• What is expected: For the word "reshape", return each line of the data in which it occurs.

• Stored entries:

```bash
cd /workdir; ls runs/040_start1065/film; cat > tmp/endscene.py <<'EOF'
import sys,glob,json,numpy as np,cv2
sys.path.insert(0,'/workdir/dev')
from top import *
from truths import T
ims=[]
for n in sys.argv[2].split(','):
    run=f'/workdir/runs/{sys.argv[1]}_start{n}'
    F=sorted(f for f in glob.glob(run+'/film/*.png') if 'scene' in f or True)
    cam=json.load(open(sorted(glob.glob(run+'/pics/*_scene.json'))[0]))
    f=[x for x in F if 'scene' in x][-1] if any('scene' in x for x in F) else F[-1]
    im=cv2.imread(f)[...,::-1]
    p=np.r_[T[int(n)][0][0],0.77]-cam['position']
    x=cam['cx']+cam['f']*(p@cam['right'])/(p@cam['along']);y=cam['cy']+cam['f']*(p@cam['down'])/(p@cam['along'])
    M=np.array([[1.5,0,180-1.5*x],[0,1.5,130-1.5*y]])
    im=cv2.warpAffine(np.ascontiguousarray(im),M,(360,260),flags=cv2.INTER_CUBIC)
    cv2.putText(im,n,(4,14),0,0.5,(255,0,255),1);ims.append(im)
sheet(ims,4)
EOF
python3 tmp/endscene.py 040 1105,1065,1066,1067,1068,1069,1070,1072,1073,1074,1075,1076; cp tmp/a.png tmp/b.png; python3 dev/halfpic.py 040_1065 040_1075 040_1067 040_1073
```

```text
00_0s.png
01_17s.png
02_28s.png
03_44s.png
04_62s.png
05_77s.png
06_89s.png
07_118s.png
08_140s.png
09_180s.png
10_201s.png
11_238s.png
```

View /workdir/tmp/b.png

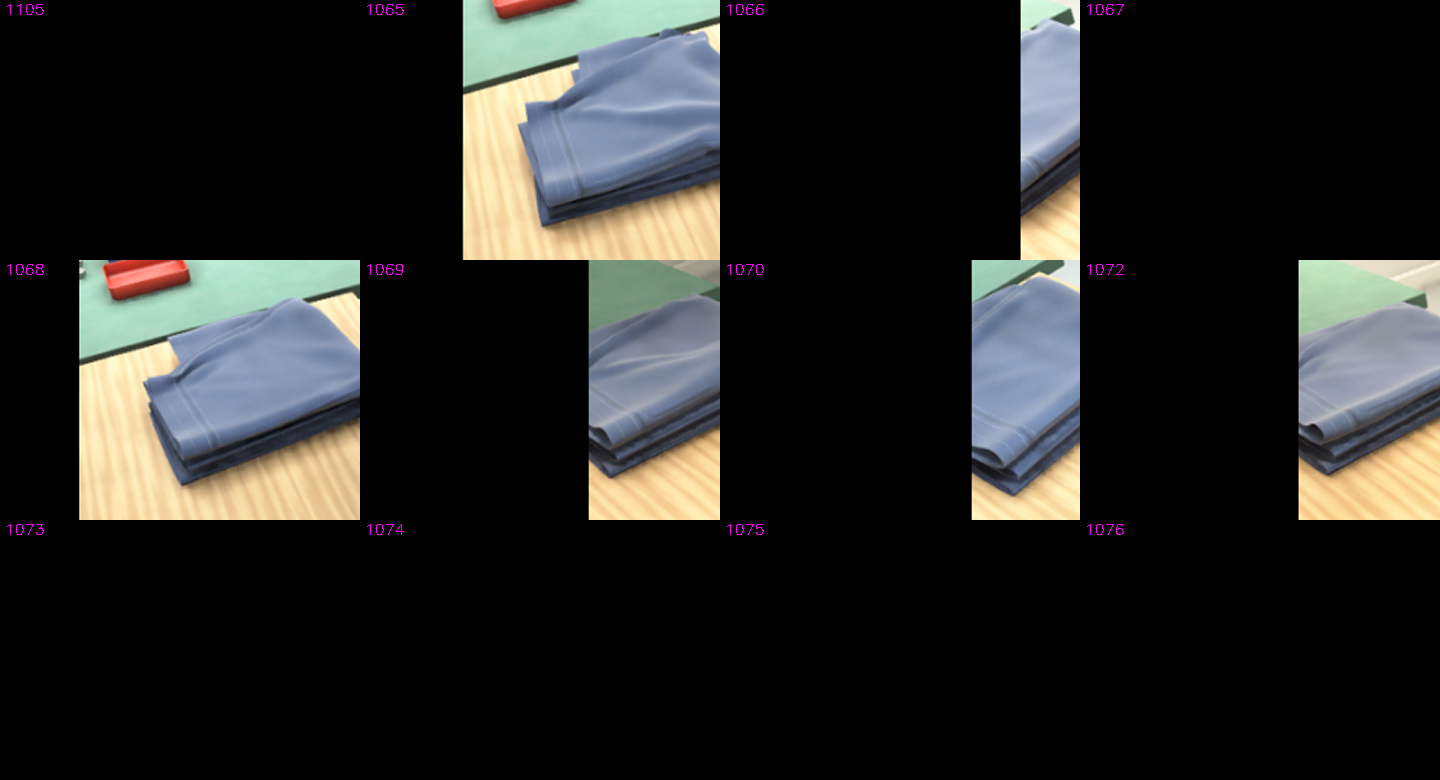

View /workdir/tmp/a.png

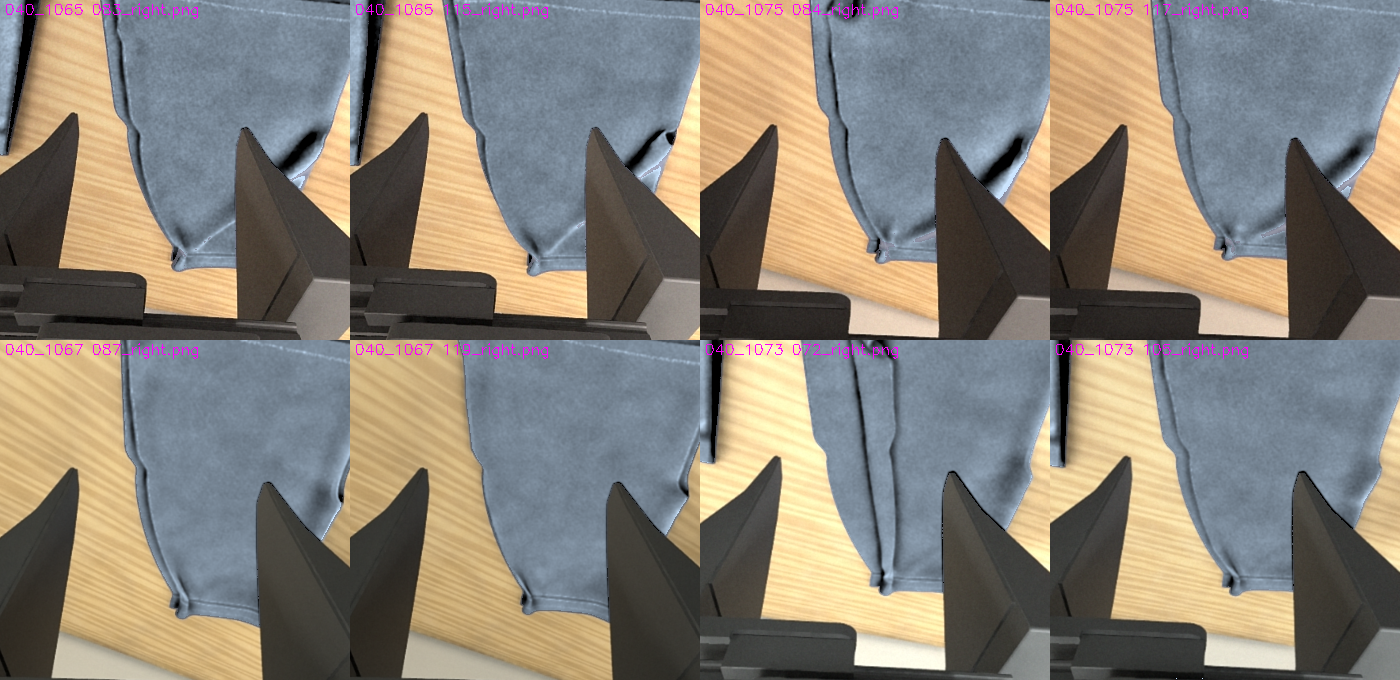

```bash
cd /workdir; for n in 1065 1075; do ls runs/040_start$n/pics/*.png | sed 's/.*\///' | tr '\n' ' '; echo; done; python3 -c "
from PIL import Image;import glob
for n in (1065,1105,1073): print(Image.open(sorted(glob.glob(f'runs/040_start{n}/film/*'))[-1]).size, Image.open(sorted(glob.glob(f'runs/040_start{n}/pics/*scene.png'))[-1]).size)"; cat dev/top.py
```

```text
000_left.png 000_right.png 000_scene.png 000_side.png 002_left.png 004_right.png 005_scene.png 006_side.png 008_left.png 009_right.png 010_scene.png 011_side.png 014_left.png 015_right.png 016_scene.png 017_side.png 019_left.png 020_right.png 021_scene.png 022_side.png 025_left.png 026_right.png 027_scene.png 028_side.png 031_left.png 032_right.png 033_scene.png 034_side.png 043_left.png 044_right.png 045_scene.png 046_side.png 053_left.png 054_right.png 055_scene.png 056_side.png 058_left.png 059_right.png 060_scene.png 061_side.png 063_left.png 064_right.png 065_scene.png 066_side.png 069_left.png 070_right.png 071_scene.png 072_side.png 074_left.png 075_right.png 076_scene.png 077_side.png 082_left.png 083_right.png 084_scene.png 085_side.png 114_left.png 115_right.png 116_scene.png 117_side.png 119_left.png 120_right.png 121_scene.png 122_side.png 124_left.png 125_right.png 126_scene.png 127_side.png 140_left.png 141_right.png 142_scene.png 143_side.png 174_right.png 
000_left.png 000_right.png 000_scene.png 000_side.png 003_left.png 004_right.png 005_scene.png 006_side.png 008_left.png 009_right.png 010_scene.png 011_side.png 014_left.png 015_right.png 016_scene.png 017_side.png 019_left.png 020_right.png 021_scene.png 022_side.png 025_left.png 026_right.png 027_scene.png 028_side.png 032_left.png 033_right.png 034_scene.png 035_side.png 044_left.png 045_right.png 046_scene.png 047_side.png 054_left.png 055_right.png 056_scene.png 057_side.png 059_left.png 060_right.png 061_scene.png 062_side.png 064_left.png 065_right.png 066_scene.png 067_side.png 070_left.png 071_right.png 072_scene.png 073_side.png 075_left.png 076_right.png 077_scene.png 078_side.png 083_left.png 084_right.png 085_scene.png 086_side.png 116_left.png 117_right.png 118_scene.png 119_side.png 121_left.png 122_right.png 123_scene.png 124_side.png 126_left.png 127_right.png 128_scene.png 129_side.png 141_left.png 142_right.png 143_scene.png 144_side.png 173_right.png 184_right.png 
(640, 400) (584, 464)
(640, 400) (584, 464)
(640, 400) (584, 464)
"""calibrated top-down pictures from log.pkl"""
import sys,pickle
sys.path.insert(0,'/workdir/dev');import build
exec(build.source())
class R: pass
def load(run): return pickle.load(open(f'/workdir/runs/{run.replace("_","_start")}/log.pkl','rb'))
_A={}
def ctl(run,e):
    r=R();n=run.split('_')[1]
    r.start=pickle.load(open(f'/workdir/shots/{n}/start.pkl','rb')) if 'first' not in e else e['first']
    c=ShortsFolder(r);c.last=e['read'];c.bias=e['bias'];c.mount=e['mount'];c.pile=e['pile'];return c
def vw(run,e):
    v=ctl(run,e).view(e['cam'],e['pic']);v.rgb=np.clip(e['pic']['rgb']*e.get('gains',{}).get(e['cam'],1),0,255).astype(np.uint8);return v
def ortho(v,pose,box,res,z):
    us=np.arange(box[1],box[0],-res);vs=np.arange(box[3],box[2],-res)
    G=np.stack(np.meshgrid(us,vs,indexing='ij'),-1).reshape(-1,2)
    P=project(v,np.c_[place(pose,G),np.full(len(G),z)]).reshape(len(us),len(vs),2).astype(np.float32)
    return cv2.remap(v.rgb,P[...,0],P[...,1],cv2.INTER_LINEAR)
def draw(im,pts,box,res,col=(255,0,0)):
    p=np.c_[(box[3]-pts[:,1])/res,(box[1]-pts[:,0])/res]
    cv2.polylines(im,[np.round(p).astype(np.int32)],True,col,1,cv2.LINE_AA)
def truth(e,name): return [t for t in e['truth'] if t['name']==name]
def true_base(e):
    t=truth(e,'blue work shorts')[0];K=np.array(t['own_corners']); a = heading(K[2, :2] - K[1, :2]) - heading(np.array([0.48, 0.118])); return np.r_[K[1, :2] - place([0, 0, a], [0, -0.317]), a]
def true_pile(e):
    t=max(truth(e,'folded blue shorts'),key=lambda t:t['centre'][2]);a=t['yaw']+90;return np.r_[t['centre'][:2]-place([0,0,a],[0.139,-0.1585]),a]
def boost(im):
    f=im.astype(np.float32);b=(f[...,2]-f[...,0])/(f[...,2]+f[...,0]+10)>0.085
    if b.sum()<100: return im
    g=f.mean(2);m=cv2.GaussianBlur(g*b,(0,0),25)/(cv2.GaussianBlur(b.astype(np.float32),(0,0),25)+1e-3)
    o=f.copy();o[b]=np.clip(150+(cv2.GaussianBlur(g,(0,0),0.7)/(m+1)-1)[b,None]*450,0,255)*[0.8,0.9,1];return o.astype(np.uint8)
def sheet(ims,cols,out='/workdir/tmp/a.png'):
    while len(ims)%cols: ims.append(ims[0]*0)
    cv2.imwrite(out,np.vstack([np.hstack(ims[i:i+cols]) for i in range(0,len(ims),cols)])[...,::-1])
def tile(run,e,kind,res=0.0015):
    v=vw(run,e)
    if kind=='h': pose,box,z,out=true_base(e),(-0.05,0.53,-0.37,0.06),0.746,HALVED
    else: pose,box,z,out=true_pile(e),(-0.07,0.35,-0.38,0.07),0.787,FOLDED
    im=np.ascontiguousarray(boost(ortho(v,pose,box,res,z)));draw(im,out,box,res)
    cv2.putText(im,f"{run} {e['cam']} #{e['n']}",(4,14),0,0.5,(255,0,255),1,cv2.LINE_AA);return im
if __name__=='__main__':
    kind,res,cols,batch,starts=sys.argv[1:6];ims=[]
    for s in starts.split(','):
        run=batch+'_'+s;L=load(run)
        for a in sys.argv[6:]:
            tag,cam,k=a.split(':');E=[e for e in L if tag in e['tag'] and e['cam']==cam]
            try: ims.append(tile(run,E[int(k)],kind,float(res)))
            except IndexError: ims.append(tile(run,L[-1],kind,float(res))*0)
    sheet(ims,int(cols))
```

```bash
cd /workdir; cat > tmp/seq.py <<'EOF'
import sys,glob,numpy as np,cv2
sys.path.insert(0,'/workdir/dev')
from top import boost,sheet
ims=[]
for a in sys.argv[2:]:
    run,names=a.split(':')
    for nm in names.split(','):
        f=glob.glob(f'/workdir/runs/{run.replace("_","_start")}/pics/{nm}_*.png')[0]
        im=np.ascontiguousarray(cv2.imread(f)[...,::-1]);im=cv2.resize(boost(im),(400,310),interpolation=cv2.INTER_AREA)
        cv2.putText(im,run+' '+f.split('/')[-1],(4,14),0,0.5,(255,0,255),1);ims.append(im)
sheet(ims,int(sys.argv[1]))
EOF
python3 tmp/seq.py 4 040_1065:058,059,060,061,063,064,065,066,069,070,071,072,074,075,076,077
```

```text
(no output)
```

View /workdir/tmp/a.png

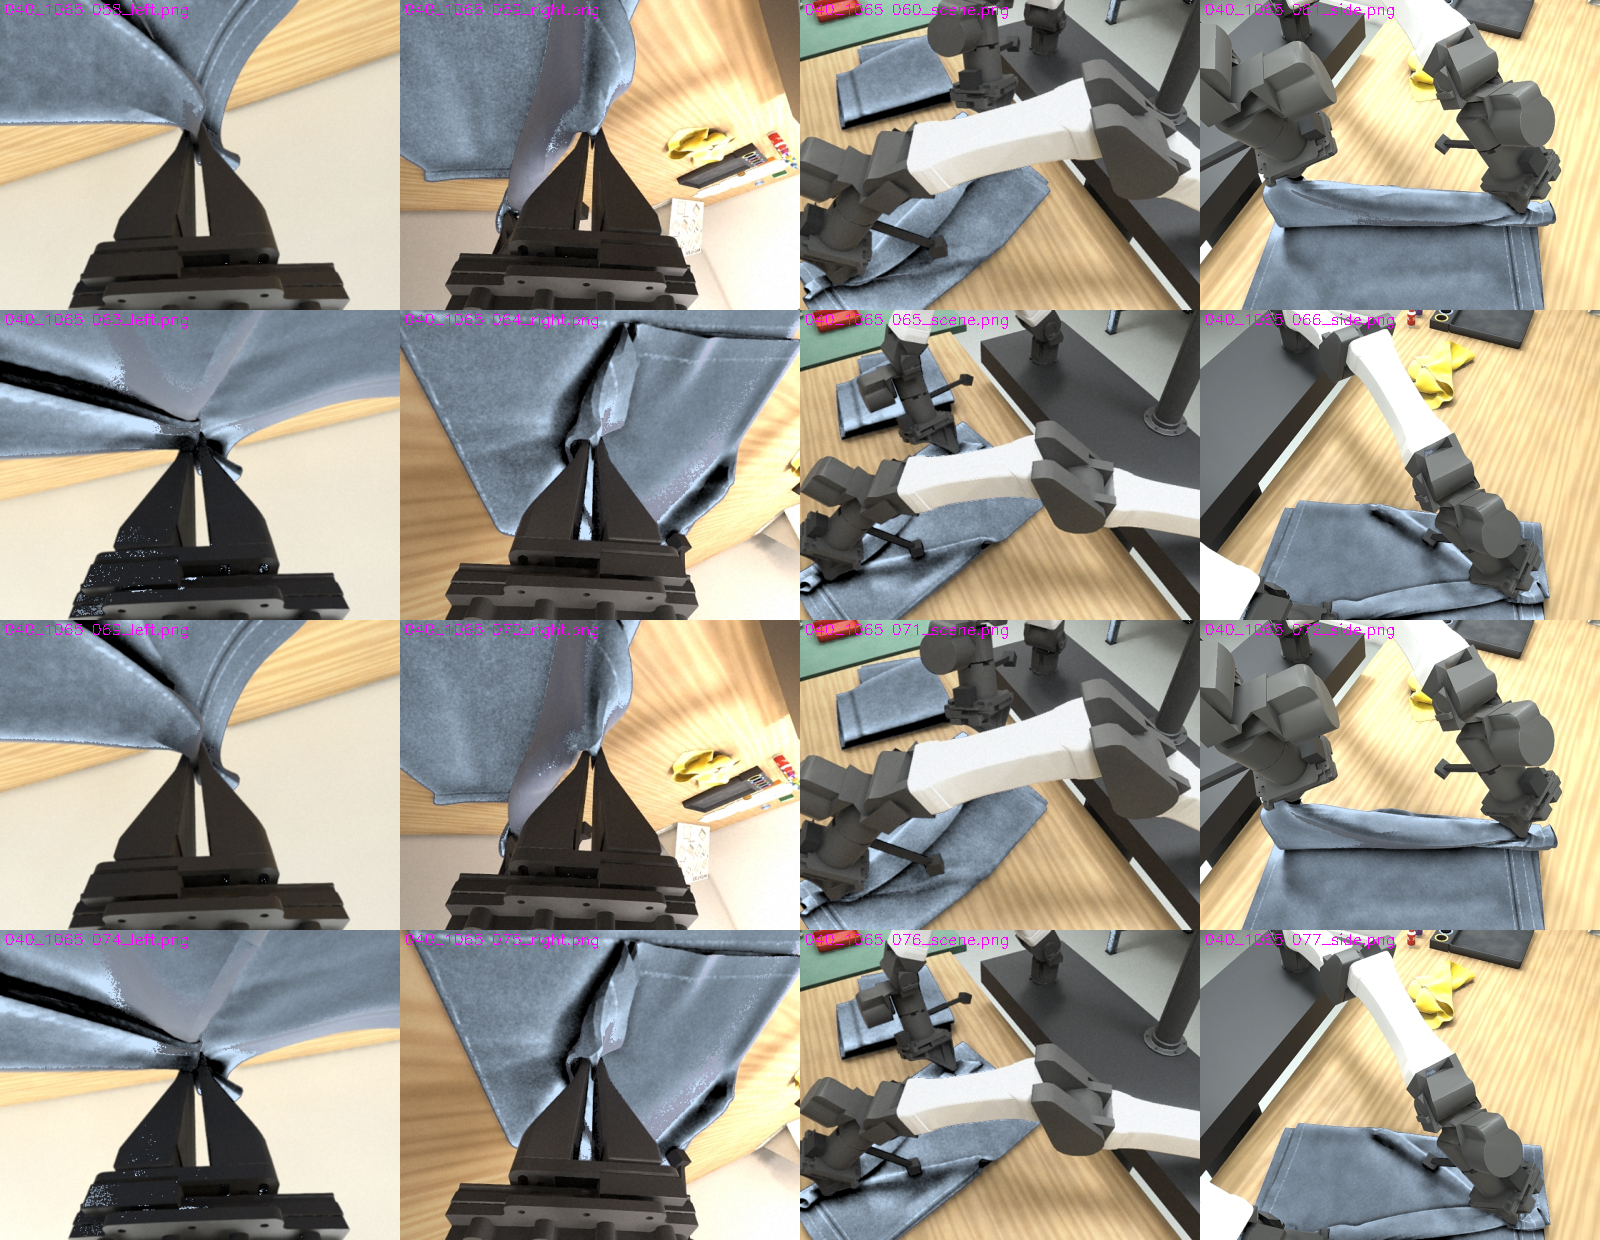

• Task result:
    G=np.stack(np.meshgrid(us,vs,indexing='ij'),-1).reshape(-1,2)
    P=project(v,np.c_[place(pose,G),np.full(len(G),z)]).reshape(len(us),len(vs),2).astype(np.float32)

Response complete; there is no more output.